You’re a smartarse, mate. I don’t like it.

Maybe you could explain the problem.

Chrissake, mate, don’t insult me.

I actually don’t know what you’re talking about.

A bloke gets dragged from the water last night at the sardine wharf.

Okay. I’m listening.

And just after midnight someone
I
know sees someone
you
know rolling by on a gurney in the A & E. All wet and untidy. Both his legs broken.

You’re shitting me.

I don’t need to be shitting you, mate. You need to be shitting yourself. You fucked it up.

Keely swam to his feet. He gazed over Gypsy’s head to the flashes of movement in the kitchen, a rectangle of fluttering shadows, momentary visitations, blurs more abstract by the second.

You think so?

Well, Jesus, even this little scumbag’s got friends. The cops’ll be heartbroken he didn’t drown, but now they’ll have to show some kind of interest in who mowed him down.

In a car?

Ran him down. Into the water.

Nothing to do with me.

So why do you look like you’re about to pass a fucking kidney stone?

Keely had nothing to say; he was too busy chasing his own thoughts.

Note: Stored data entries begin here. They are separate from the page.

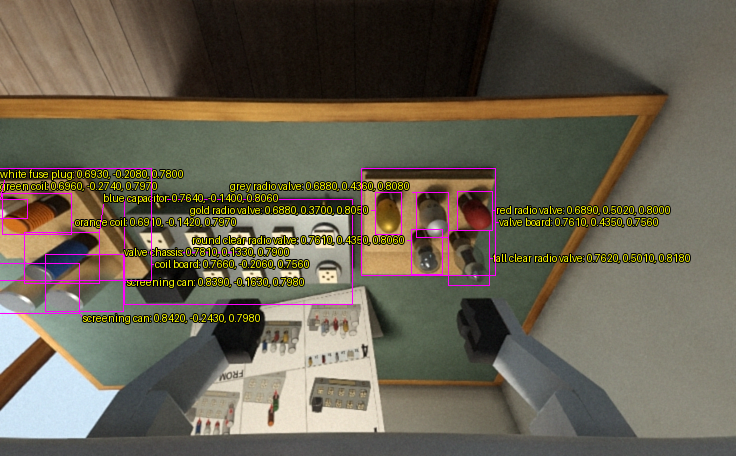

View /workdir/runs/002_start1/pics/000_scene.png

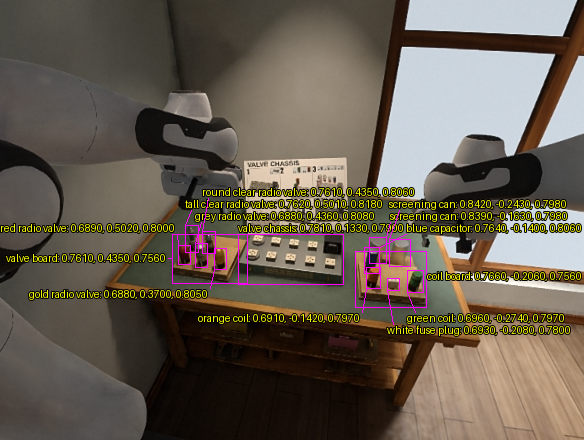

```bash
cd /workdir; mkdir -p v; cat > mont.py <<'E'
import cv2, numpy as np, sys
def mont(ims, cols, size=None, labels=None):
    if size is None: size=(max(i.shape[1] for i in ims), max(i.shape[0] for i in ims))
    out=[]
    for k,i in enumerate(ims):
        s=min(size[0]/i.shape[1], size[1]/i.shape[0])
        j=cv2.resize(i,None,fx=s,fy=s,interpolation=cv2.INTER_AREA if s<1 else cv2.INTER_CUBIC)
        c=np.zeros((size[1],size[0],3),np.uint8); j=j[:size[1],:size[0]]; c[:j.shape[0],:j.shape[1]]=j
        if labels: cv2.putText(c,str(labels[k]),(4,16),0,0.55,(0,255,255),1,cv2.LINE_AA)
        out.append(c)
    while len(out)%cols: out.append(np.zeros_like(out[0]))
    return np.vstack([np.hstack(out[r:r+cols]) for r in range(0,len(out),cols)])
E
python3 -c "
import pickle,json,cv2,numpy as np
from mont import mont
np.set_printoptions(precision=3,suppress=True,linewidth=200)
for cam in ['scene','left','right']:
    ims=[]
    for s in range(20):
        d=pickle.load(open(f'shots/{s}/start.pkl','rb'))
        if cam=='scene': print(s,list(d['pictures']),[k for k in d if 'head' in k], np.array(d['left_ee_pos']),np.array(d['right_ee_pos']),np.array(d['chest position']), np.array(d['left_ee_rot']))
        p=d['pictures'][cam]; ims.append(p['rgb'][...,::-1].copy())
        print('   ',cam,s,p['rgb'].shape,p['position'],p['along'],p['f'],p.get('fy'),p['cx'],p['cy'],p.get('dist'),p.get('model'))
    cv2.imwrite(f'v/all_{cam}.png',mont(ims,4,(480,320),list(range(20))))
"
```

This is a bloody small town, said Gyspy. A village of village idiots. People talk.

So let them.

Those kids in there. They know you were asking about a certain couple of dipshits. And they sent you to me. But I need to stay sweet with old Bub. I can’t afford any trouble. So I’m not happy, Suds.

Fair enough.

You asked me, I didn’t know who you were talking about. Right?

Alright.

You’re just some derro off the street, I don’t know you, we only spoke the once.

Keely shrugged.

And if I were you I’d piss off. Or take steps.

What kind of steps?

Mate, I’m not even here, said Gypsy, getting to his feet and dusting himself off like some sort of potentate regaining the dignity of his station.

Keely stood out in the yard. He stared at the coffee glass on the step, the jam-tin of butts, the row of fat drums, the wheelie bins, the big plastic skips.

He wondered if Bub would let him go early, whether this in itself might attract attention. He had four hours to get through. Gemma and Kai would be locked in the flat, that was something. But he had no idea who was in traction and who was still out on the street. Whoever had gone into the drink last night had likely consented to a meeting, with someone known to them. Neither Stewie nor his noxious mate was likely to give the cops anything. They’d want to fix this themselves. But money would hardly be sufficient now. From here on this would be about revenge.

He dug in behind the apron and pulled out his phone. His fingers were slippery and unsteady but he found the number.

What is it? she said.

You have to ask?

No idea what you mean, she said.

Kai alright?

Bored, she said. I bloody hate Mario.

Have you thought about . . . travelling? The key is still at my place.

Thinkin about it.

Don’t go anywhere till I get back, alright?

Keely thumbed through a few sites. He had his own ideas about pissing off, but the other alternative – the taking steps business – that was another matter.